Жизнь отрегулирована строго выработанными правилами и законами, предусматривающими каждую мелочь. Единственное наказание по кодексу Вулодожистана — смерть.

Страшно представить, за какие мелочи и совершенно невинные вещи вулоды приговаривают друг друга к смерти.

За малейший промах, за естественную ошибку, за проявление человеческой слабости человек объявляется «макази» и немедленно предается смерти.

Чрезвычайно характерно, что если «макази» объявляется муж, то жена добровольно следует за ним в могилу. Смерть отца, жениха, брата, матери, сестры не влечет для оставшихся никаких последствий.

Насколько я могу судить, вся эта хитрая механика направлена исключительно к тому, чтобы не допустить населению Вулоджистана перерасти строго определенную цифру, то есть превысить священное число пятьдесят тысяч.

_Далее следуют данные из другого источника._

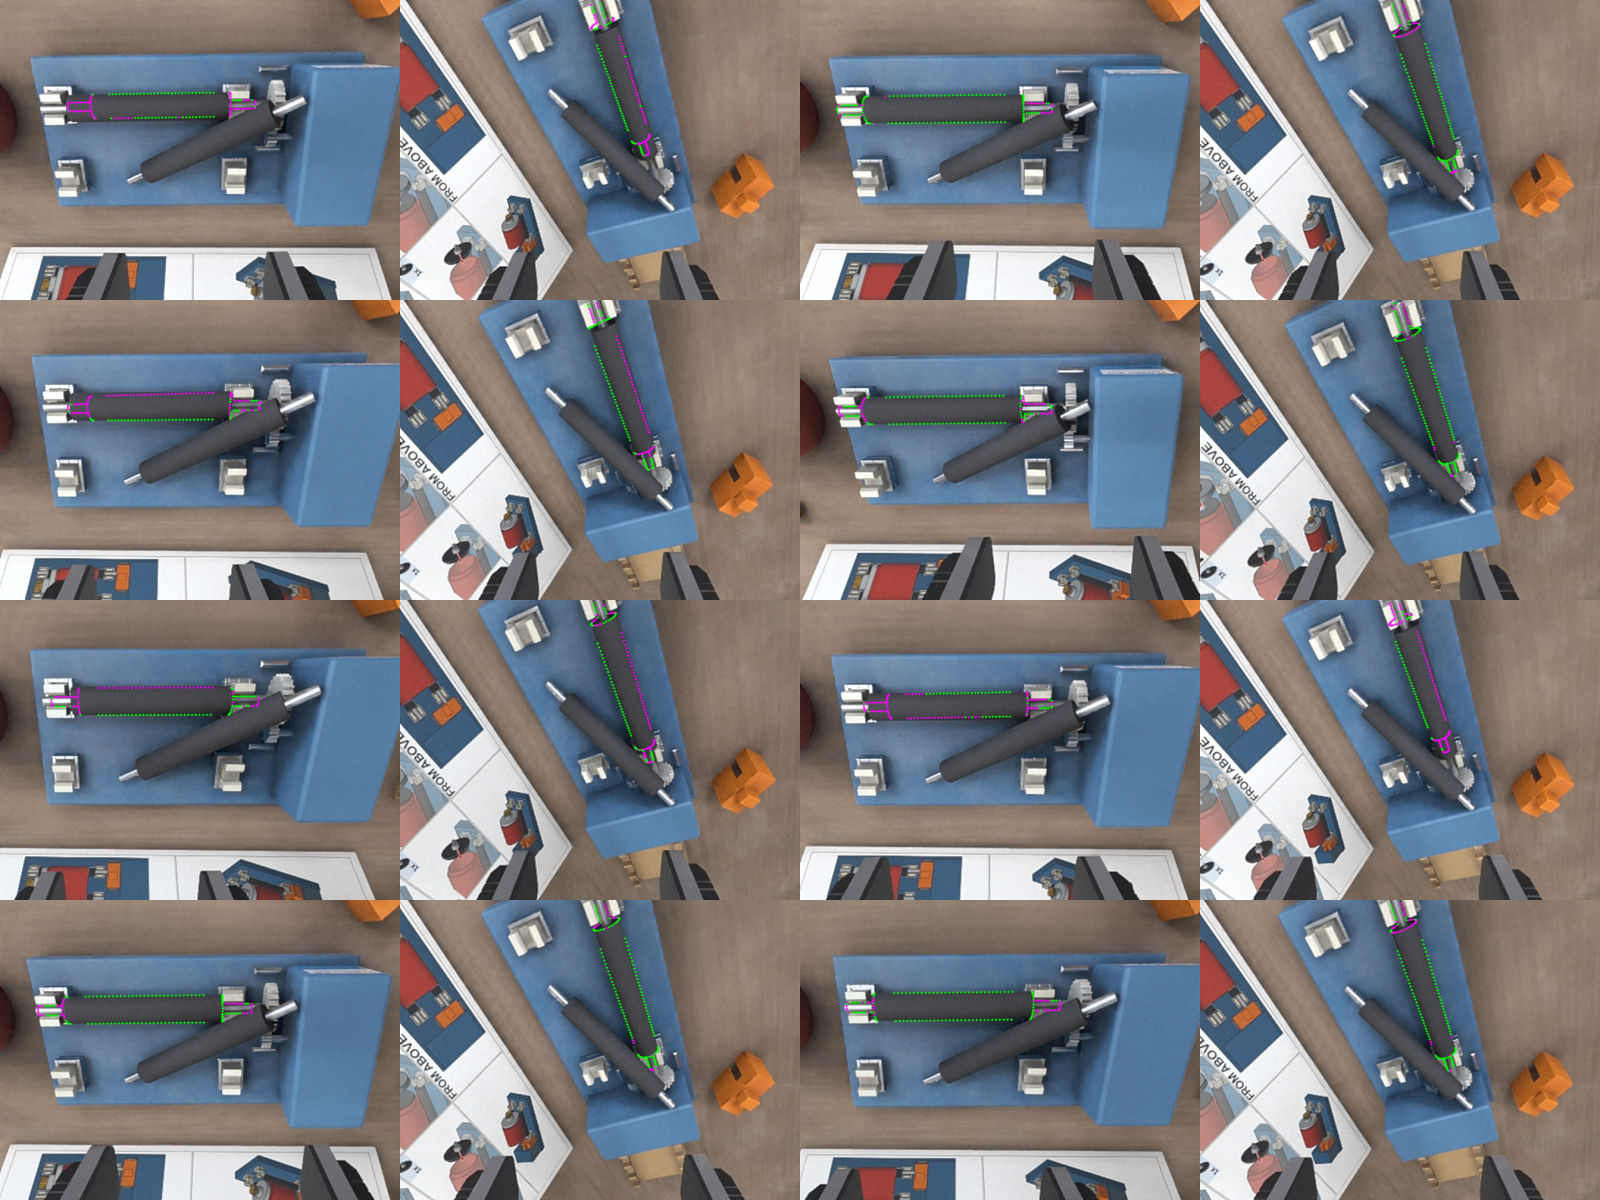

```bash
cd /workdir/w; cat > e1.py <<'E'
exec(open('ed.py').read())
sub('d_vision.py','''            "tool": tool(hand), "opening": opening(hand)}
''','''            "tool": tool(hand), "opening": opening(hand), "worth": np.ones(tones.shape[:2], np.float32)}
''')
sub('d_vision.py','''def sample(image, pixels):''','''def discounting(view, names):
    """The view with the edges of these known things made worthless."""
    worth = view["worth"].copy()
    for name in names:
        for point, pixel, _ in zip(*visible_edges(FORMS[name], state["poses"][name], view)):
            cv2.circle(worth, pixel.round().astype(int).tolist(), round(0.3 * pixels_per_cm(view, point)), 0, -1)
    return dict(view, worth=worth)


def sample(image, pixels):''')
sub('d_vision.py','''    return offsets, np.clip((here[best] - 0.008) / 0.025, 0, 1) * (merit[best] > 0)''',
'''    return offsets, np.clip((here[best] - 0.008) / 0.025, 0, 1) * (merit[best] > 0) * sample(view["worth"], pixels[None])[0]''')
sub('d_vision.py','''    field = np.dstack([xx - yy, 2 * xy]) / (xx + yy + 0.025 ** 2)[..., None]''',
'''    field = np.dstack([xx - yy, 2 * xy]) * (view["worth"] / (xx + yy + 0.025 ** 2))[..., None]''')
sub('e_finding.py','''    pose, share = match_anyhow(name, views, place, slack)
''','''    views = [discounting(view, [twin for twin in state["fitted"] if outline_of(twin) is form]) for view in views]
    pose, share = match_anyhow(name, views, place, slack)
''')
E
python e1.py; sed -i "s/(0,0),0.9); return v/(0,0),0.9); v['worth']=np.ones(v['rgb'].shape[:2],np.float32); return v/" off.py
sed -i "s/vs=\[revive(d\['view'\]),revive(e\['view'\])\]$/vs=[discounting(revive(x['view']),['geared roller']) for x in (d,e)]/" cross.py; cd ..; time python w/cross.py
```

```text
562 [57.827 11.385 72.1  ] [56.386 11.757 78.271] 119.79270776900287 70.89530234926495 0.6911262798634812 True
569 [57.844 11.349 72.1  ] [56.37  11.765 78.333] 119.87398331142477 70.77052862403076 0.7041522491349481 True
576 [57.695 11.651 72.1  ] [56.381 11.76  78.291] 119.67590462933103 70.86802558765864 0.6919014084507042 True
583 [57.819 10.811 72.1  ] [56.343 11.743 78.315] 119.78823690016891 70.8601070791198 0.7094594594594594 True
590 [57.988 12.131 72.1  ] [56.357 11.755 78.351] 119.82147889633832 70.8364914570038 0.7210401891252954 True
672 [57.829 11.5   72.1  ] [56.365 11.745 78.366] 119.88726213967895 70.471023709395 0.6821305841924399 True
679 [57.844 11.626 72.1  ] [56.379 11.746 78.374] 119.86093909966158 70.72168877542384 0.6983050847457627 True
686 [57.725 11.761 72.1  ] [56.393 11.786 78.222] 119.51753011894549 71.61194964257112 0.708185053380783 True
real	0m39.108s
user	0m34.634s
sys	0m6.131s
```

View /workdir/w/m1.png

Право обвинять людей и требовать признания их «макази», то есть обреченными на смерть, принадлежит только семи министрам. Сами же они подвержены суду только «верховного жреца», или «первосвященника», носящего имя Санниаси. Это нечто вроде далай-ламы Тибета, существо непогрешимое, дающее законы, но само стоящее выше всех законов.

От дней бесконечной древности и вплоть почти до нашей эпохи вулоды не имели ни малейшего представления о том, что земной шар велик и что существуют другие им, вулодам, подобные существа.

Когда-то, может быть, несколько десятилетий назад, а может быть, и несколько столетий, к границам Вулоджистана в первый раз добрались австралийские аборигены. Народ заволновался. Должно быть, потянуло выйти из своего клочка, из своей норы, на широкий свет. Но тогдашний Санниаси весьма мудро объявил, что эти аборигены не люди, а «ниобы» — порождение Ада. И бедных темнокожих отправили на тот свет. С тех пор с ними расправлялись точно таким же образом, причем сторожевым постам вменено было под страхом быть объявленными «макази», попросту истреблять дикарей, отнюдь не распространяя сведений об этом в народной среде.

Лет около тридцати или тридцати пяти тому назад совершенно непонятным путем к границам Вулоджистана добралось человеческое существо другой породы. Это был англичанин, по-видимому, полуобразованный человек. Он был изолирован от простого народа, с ним говорили только одни главные жрецы. Он прожил в неволе, надо полагать, много лет, за это время изучил язык вулодов и в свою очередь научил многих избранных английскому языку.

Он же сообщил вождям вулодов сведения о внешнем мире. Все эти сведения, как и сам язык англичанина, были объявлены «мару».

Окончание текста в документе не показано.